Key to carbon’s molecule-making flexibility is that it forms four bonds, which can involve single, double, or triple bonds with other carbon molecules. However, Julius Bredt claimed to find a limitation on that capacity. Where a molecule contains two rings of carbon atoms, joined together by a bridge, Bredt claimed the bridgehead cannot involve a double bond. Now UCLA chemists have shown that it can.
Although Bredt reached this conclusion based on noticing an absence of such double bonds in relevant molecules, an explanation subsequently arose that double bonds in these circumstances would twist the molecule out of a plane. Since then, the rule has been modified twice. Double bonds between larger ring systems are now accepted as existing. Moreover, other chemists have claimed to make such molecules with smaller rings, but found them unstable, so the rule is now taken as precluding lasting molecules with smaller ring systems. In this form the rule is recognized by the International Union of Pure and Applied Chemistry.
However, Professor Neil Garg heads a team that has found molecules that violate the rule. These “anti-Bredt olefins” (ABOs) could be just the tip of the iceberg, since several kinds have been identified already.
The ABOs were made by applying fluoride to molecules whose names sound like they come from a sketch mocking chemists: silyl (pseudo)halides. The ABOs produced were initially unstable, showing the rule was not entirely wrong, but the team then used a variety of agents to trap them enough to analyze and potentially use. Maybe the pseudohalides are not so silyl after all.

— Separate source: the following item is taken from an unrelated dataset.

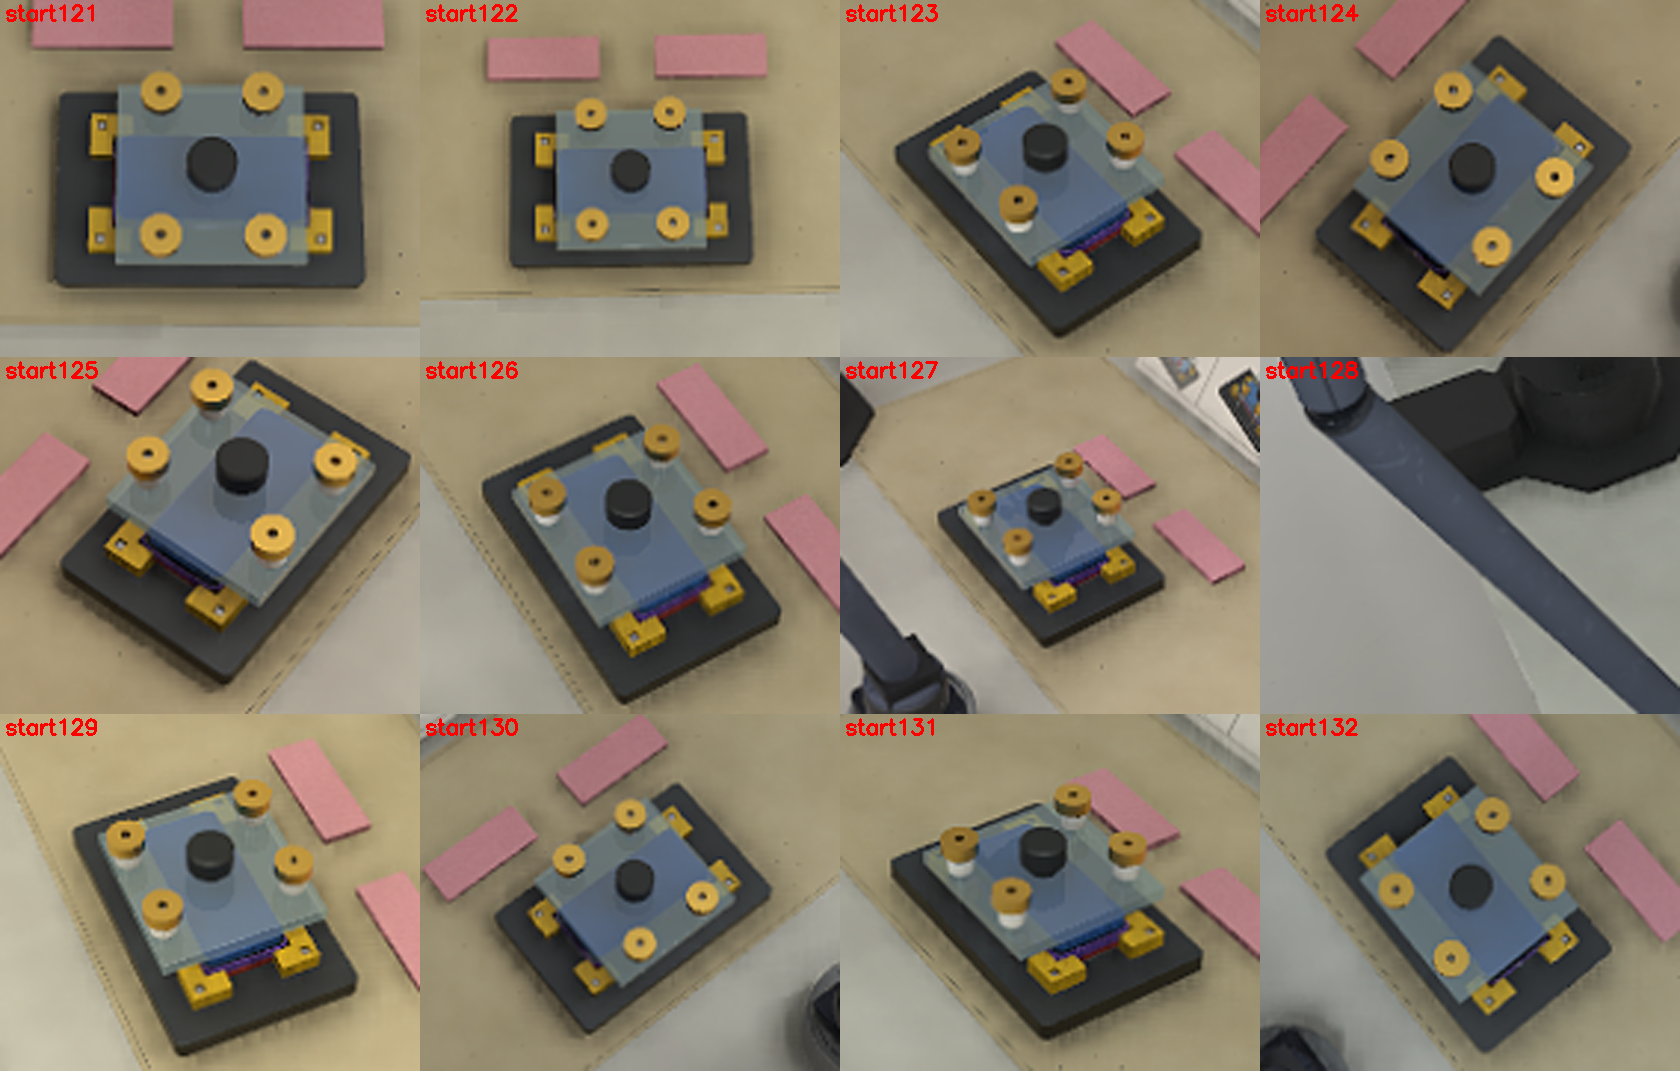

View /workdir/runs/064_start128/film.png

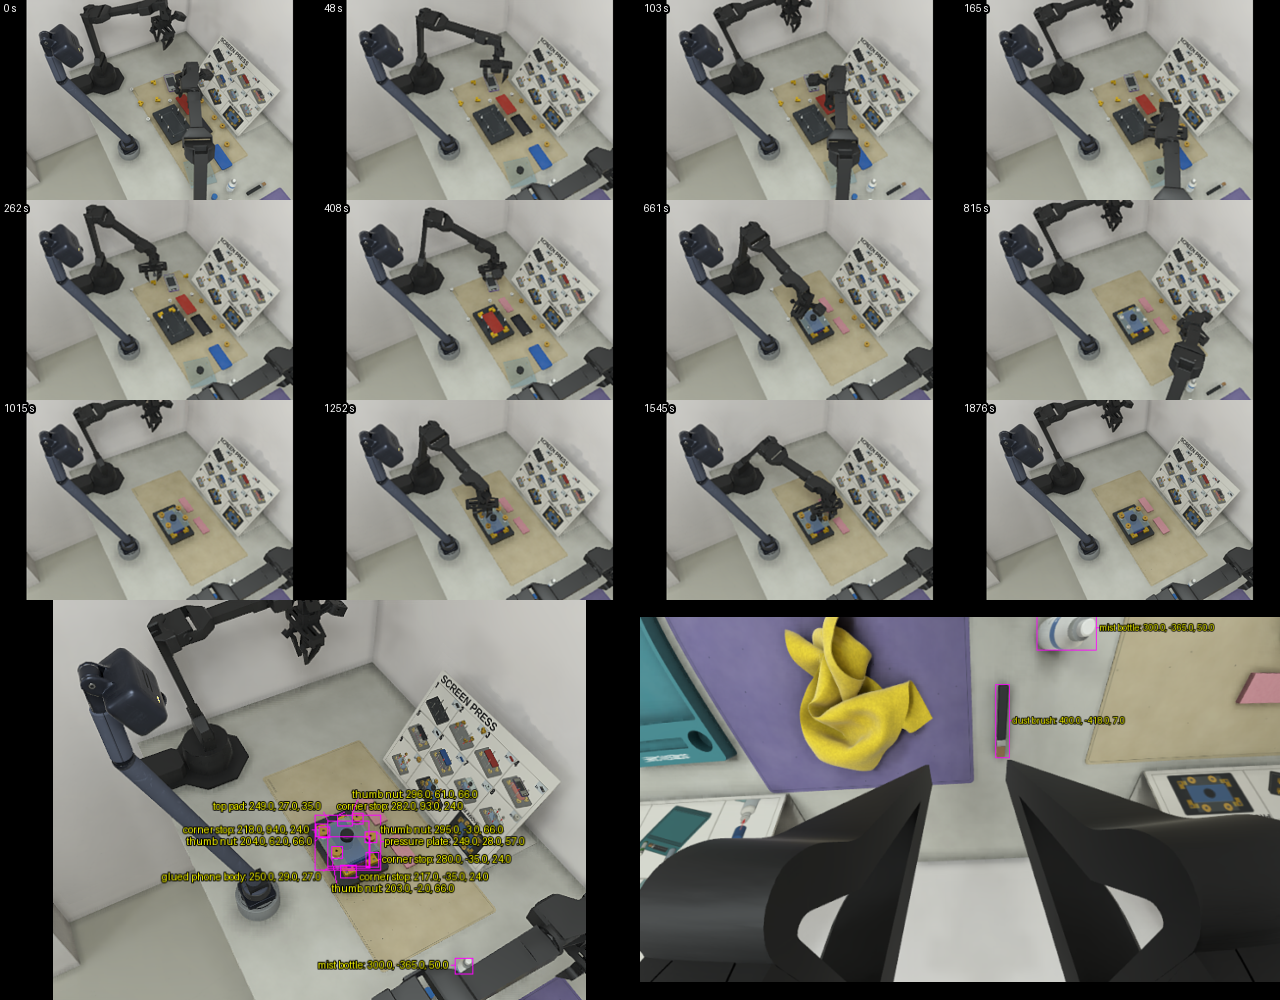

Among scientists, as with other people, there are always those who most want to do the thing they are told is impossible. However, far more have accepted Bredt’s rule, at least in modified form, and not looked back.
“People aren’t exploring anti-Bredt olefins because they think they can’t,” Garg said in a statement. They haven’t been ignoring ABOs because they thought they would be useless, however.
“There’s a big push in the pharmaceutical industry to develop chemical reactions that give three-dimensional structures like ours because they can be used to discover new medicines,” Garg said. “What this study shows is that contrary to one hundred years of conventional wisdom, chemists can make and use anti-Bredt olefins to make value-added products.”
Discoveries like this raise questions about how often textbooks are wrong in other ways. Garg sees the problem as treating observational rules as if they were fundamental laws. “We shouldn’t have rules like this – or if we have them, they should only exist with the constant reminder that they’re guidelines, not rules. It destroys creativity when we have rules that supposedly can’t be overcome.”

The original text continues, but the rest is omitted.